I try to move another inch but the pain shooting through my arms and head is too much. I fall back onto my pillow.
“Steve. Please.”
“Okay,” Steve says. “I’m gonna lift you out of bed, slowly. Ready?”
He leans over behind me and cradles me, then with both arms brings me up to a sitting position. I weigh less than a hundred and twenty pounds, and he is barely winded. But the move leaves me gasping. Before I can catch my breath, he lifts me out of bed, places my feet gently onto the floor, swings my arm over his shoulder, and walks me to the closet.
“Lean on me. We’re going to find your coat.”
Somehow, some way, Steve locates my down ski jacket, then slips my arms through. He finds a wool ski hat in a pocket and pulls it over my head. Like a wounded soldier, I allow him to virtually carry me to the car. Finally, we are in his Honda, this bizarre couple, the well-muscled young man in tank top, shorts, and flip-flops, and the fifty-year-old wraith in a wool ski hat, winter coat, gloves, and pajamas snug over thermal underwear.
“Steve,” I say. “Would you turn on the heat?”
“The
heat
?”
“Please.
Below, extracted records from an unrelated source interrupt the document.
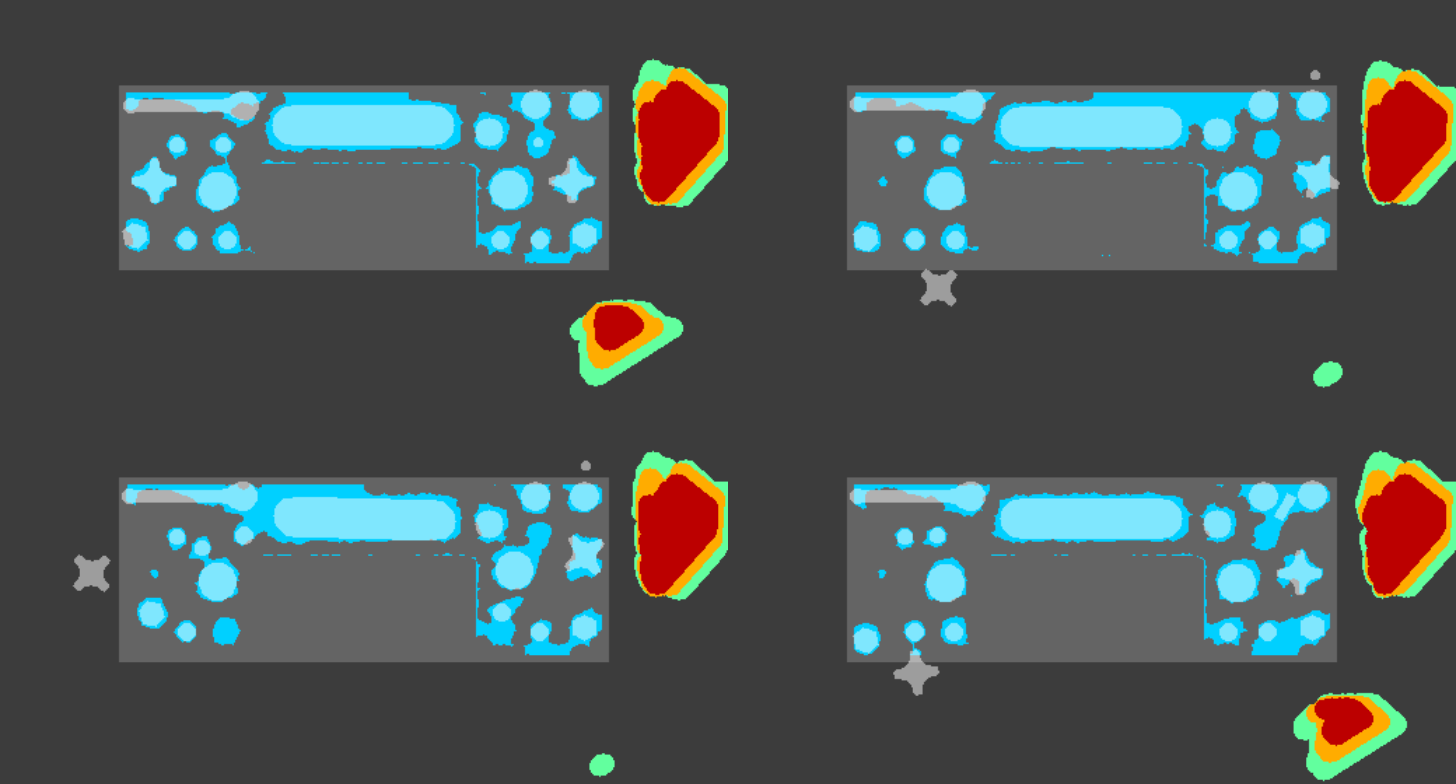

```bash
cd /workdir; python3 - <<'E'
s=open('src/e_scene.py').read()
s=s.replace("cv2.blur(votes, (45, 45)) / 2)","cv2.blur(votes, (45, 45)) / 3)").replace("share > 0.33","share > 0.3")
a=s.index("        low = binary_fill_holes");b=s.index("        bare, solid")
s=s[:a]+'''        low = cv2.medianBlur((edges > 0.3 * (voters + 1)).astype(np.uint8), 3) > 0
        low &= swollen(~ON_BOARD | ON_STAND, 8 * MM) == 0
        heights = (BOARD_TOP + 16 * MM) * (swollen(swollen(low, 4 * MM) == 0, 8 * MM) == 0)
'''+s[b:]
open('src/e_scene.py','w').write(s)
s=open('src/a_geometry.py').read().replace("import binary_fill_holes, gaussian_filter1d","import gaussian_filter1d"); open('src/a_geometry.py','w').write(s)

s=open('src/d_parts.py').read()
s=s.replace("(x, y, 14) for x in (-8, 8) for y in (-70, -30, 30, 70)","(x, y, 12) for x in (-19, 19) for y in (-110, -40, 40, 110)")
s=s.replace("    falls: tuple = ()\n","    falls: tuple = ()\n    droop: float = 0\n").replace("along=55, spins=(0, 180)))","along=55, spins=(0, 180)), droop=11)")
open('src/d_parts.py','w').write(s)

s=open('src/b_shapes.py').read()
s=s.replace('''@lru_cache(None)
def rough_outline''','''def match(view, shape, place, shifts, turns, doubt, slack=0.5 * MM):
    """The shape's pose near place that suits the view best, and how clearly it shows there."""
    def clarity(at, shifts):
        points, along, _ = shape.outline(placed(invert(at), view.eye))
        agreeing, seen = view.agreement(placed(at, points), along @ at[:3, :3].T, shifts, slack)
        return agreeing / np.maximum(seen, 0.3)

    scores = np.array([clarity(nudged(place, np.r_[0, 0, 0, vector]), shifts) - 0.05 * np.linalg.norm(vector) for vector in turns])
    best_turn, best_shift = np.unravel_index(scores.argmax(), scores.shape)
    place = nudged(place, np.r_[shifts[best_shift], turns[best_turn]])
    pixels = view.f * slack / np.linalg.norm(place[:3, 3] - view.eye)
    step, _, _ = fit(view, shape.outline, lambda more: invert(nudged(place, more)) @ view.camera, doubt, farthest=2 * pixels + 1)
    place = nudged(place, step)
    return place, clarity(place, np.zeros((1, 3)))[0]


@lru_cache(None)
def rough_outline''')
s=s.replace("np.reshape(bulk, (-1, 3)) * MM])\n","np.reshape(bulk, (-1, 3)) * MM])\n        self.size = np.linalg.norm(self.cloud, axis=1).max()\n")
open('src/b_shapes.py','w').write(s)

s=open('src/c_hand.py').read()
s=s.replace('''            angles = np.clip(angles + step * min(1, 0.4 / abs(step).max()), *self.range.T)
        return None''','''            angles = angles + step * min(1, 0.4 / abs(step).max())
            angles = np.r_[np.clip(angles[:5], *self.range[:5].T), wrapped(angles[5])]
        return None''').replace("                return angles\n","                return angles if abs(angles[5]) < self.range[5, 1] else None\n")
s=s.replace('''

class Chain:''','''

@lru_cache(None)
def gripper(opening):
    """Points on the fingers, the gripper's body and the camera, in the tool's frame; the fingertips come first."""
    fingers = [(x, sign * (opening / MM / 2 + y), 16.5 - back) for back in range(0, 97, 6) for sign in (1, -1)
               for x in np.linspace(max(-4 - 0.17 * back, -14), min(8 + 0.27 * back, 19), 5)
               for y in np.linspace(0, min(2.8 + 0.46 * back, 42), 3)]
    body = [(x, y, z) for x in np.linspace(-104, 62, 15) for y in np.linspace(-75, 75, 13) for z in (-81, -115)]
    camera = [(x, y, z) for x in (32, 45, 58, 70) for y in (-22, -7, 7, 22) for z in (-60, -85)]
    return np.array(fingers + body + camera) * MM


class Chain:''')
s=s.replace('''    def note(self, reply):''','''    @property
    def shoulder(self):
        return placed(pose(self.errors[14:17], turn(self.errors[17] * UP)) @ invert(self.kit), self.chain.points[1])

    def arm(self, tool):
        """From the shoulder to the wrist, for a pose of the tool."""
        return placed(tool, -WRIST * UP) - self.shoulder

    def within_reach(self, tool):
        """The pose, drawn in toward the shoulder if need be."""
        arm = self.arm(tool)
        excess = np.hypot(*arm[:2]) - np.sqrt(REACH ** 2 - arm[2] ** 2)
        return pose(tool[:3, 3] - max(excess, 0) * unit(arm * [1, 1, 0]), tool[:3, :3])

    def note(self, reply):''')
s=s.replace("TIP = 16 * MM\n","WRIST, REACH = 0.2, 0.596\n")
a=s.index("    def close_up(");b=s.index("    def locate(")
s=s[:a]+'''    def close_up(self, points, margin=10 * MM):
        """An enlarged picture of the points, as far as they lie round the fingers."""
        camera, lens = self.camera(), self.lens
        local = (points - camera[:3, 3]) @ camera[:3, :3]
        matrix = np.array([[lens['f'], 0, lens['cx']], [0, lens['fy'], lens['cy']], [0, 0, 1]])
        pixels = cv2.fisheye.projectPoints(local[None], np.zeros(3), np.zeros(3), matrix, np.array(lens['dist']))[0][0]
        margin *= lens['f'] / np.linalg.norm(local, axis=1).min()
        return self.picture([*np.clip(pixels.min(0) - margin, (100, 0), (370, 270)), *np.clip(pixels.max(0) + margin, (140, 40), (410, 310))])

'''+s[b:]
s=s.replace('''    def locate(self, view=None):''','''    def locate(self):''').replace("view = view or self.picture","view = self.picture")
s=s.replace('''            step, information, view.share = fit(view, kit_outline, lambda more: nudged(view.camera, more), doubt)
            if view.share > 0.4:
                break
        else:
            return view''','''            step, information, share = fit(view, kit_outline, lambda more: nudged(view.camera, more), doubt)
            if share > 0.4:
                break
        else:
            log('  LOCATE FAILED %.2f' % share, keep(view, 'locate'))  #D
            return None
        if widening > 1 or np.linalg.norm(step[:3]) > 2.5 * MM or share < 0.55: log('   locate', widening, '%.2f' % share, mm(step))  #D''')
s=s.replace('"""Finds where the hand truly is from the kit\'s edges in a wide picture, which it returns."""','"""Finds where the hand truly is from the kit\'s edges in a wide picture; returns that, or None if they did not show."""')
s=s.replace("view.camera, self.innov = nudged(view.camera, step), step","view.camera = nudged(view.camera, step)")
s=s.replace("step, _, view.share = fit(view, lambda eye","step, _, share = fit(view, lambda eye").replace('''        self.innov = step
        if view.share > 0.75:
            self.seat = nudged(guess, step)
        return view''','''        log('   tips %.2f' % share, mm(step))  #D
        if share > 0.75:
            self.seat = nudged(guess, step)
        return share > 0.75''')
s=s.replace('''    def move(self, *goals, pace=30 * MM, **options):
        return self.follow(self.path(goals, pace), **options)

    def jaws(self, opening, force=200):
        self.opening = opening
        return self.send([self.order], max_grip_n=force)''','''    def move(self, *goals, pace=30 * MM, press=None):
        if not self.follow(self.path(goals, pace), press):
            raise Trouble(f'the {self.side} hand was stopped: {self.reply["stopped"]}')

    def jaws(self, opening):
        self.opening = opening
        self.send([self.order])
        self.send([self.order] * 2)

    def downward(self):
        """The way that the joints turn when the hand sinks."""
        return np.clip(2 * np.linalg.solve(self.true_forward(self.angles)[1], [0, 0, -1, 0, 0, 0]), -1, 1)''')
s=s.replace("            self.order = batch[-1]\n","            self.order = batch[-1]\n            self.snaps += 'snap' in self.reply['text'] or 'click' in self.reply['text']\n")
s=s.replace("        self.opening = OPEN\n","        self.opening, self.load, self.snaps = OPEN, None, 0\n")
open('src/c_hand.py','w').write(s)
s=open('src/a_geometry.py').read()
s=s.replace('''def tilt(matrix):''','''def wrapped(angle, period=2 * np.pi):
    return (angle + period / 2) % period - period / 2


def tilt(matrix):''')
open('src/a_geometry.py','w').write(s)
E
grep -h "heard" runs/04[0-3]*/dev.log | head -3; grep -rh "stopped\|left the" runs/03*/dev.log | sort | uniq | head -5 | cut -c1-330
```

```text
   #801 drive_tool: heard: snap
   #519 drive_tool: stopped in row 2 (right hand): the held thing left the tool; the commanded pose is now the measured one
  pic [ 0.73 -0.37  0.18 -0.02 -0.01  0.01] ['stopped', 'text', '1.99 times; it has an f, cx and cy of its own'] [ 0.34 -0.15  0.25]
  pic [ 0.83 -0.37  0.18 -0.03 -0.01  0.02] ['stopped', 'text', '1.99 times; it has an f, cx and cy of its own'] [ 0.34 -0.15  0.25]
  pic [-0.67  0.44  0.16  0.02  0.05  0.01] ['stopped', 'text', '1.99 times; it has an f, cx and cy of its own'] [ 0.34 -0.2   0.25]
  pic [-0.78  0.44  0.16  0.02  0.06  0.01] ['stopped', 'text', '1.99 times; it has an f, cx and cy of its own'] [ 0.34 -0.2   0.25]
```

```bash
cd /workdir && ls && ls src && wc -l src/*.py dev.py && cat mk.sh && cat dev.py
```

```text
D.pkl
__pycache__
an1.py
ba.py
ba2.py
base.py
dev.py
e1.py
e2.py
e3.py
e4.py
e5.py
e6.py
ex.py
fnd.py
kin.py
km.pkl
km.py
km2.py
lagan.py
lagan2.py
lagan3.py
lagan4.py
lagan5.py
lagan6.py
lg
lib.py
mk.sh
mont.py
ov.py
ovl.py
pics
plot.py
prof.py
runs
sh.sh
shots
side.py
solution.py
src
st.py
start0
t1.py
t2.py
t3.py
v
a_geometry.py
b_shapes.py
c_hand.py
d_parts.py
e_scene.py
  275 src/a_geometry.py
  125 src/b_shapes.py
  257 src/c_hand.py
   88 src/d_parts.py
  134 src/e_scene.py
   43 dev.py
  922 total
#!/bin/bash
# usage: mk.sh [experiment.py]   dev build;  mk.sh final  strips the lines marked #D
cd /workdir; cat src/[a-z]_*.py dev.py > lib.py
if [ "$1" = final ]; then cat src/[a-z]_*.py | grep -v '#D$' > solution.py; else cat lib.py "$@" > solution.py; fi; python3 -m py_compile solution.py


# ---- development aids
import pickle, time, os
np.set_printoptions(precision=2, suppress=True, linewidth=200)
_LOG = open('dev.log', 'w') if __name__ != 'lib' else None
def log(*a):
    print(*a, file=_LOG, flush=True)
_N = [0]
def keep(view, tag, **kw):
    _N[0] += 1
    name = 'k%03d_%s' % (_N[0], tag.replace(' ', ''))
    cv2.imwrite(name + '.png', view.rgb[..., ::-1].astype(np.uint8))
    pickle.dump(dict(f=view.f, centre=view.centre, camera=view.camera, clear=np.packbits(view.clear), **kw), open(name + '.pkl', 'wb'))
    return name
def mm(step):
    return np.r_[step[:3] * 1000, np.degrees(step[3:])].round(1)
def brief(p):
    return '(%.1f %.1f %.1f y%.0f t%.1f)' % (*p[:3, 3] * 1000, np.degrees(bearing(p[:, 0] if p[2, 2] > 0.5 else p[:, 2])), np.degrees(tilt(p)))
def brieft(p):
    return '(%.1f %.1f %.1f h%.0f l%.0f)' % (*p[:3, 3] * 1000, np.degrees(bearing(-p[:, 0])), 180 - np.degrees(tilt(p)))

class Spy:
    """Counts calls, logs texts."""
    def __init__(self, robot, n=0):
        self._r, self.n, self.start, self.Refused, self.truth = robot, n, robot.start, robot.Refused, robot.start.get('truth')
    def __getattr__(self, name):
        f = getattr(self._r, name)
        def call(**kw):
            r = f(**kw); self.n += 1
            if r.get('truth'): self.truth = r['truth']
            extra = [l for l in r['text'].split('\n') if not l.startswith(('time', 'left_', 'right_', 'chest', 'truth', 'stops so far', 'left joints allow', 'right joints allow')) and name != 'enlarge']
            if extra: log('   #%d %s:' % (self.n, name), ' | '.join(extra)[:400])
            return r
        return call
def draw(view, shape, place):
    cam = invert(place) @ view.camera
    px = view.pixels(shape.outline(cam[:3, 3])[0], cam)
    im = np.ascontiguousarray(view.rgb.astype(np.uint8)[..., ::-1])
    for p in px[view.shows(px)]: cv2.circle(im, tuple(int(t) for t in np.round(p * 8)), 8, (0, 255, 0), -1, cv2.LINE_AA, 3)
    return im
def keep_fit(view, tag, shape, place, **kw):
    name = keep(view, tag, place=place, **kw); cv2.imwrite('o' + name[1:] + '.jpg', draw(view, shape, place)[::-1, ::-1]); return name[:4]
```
I’m freezing.”
He glances at me. My entire body is shaking. I am one massive tremor. I peek at him. He is scared, poor kid, even more than I am. And I’m terrified.
“Sure, Robert,” Steve says. “Anything you want.”
I nod, clasp my arms around my chest. I’m ice. “Full blast,” I croak.
Steve flips the temperature dial over to the red line and hits the gas. I jam my hands under my legs to keep them from shaking.
“Thanks, Steve,” I spit out between tremors.
“No worries.” With the back of his hand, he swabs the pond of sweat collecting above his eyebrows, his eyes trained on the highway heading through the glimmering Arizona desert to the Mayo Clinic.
And then it’s like an episode of
ER
.
A sea of green—doctors, nurses, attendants—descends on me. I’m slid onto a gurney, then wheeled into a room. Voices bounce off walls, firm, professional, urgent: “White blood count zero point five,” and then another voice (Dr. Mehldau?) adds, “Neutroponic fever” and “Isolation.”
When I’m semicoherent, I will learn that my previously compromised immune system has shut down, clobbered by the chemo, and become essentially nonexistent. I cannot be exposed to any bacteria. The slightest infection can kill me.
I’m brought by elevator to the cancer ward. I wait in the hall while a nurse sterilizes my hospital room with disinfectant. The room is without windowsills, shelves, tables—any surface that can collect dust. I have one connection to the outside world, a large plate glass window through which I can see my children.